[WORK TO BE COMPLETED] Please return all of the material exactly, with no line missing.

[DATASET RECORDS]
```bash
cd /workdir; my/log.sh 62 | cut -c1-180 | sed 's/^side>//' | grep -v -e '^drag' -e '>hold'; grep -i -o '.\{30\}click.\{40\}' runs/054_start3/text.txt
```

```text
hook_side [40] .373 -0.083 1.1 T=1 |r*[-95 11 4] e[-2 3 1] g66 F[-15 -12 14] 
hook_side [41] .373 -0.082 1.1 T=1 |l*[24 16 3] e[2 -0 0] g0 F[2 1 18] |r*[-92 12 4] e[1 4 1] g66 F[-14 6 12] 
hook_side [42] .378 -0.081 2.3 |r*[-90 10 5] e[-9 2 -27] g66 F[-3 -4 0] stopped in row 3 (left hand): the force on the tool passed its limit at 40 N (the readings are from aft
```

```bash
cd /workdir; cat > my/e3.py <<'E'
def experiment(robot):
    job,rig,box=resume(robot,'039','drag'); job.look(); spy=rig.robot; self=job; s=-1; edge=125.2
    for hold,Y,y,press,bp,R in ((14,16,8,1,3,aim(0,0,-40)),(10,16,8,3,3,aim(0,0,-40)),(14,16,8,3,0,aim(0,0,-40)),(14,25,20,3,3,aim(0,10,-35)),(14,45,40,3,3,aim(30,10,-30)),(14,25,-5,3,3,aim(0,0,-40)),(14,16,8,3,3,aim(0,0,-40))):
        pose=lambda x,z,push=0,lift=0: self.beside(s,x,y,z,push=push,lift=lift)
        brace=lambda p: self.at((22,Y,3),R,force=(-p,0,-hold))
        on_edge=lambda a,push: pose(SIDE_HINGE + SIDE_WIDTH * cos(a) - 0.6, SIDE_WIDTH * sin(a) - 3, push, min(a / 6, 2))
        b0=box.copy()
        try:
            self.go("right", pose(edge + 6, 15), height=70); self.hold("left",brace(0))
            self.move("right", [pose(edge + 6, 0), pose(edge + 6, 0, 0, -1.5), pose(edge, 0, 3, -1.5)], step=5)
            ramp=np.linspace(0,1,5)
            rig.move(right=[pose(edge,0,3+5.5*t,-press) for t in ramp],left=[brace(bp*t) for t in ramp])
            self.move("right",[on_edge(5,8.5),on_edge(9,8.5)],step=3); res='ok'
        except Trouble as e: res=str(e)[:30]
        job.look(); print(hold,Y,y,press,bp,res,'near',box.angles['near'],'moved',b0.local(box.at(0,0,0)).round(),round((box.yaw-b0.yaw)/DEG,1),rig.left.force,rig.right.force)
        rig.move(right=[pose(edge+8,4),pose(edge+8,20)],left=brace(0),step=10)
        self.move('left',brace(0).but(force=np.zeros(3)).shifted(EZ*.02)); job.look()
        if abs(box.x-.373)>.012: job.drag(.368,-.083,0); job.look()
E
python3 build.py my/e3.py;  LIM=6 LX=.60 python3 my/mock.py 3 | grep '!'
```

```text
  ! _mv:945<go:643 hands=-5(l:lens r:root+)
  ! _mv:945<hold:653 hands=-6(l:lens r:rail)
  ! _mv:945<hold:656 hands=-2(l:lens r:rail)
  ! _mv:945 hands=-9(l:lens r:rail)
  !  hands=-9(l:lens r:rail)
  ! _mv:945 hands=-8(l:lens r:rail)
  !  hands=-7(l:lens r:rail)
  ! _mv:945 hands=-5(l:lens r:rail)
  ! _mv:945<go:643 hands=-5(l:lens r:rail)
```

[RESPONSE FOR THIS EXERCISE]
```bash
cd /workdir; my/log.sh 62 | cut -c1-180 | sed 's/^side>//' | grep -v -e '^drag' -e '>hold'; grep -i -o '.\{30\}click.\{40\}' runs/054_start3/text.txt
```

```text
hook_side [40] .373 -0.083 1.1 T=1 |r*[-95 11 4] e[-2 3 1] g66 F[-15 -12 14] 
hook_side [41] .373 -0.082 1.1 T=1 |l*[24 16 3] e[2 -0 0] g0 F[2 1 18] |r*[-92 12 4] e[1 4 1] g66 F[-14 6 12] 
hook_side [42] .378 -0.081 2.3 |r*[-90 10 5] e[-9 2 -27] g66 F[-3 -4 0] stopped in row 3 (left hand): the force on the tool passed its limit at 40 N (the readings are from aft
```

```bash
cd /workdir; cat > my/e3.py <<'E'
def experiment(robot):
    job,rig,box=resume(robot,'039','drag'); job.look(); spy=rig.robot; self=job; s=-1; edge=125.2
    for hold,Y,y,press,bp,R in ((14,16,8,1,3,aim(0,0,-40)),(10,16,8,3,3,aim(0,0,-40)),(14,16,8,3,0,aim(0,0,-40)),(14,25,20,3,3,aim(0,10,-35)),(14,45,40,3,3,aim(30,10,-30)),(14,25,-5,3,3,aim(0,0,-40)),(14,16,8,3,3,aim(0,0,-40))):
        pose=lambda x,z,push=0,lift=0: self.beside(s,x,y,z,push=push,lift=lift)
        brace=lambda p: self.at((22,Y,3),R,force=(-p,0,-hold))
        on_edge=lambda a,push: pose(SIDE_HINGE + SIDE_WIDTH * cos(a) - 0.6, SIDE_WIDTH * sin(a) - 3, push, min(a / 6, 2))
        b0=box.copy()
        try:
            self.go("right", pose(edge + 6, 15), height=70); self.hold("left",brace(0))
            self.move("right", [pose(edge + 6, 0), pose(edge + 6, 0, 0, -1.5), pose(edge, 0, 3, -1.5)], step=5)
            ramp=np.linspace(0,1,5)
            rig.move(right=[pose(edge,0,3+5.5*t,-press) for t in ramp],left=[brace(bp*t) for t in ramp])
            self.move("right",[on_edge(5,8.5),on_edge(9,8.5)],step=3); res='ok'
        except Trouble as e: res=str(e)[:30]
        job.look(); print(hold,Y,y,press,bp,res,'near',box.angles['near'],'moved',b0.local(box.at(0,0,0)).round(),round((box.yaw-b0.yaw)/DEG,1),rig.left.force,rig.right.force)
        rig.move(right=[pose(edge+8,4),pose(edge+8,20)],left=brace(0),step=10)
        self.move('left',brace(0).but(force=np.zeros(3)).shifted(EZ*.02)); job.look()
        if abs(box.x-.373)>.012: job.drag(.368,-.083,0); job.look()
E
python3 build.py my/e3.py;  LIM=6 LX=.60 python3 my/mock.py 3 | grep '!'
```

```text
  ! _mv:945<go:643 hands=-5(l:lens r:root+)
  ! _mv:945<hold:653 hands=-6(l:lens r:rail)
  ! _mv:945<hold:656 hands=-2(l:lens r:rail)
  ! _mv:945 hands=-9(l:lens r:rail)
  !  hands=-9(l:lens r:rail)
  ! _mv:945 hands=-8(l:lens r:rail)
  !  hands=-7(l:lens r:rail)
  ! _mv:945 hands=-5(l:lens r:rail)
  ! _mv:945<go:643 hands=-5(l:lens r:rail)
```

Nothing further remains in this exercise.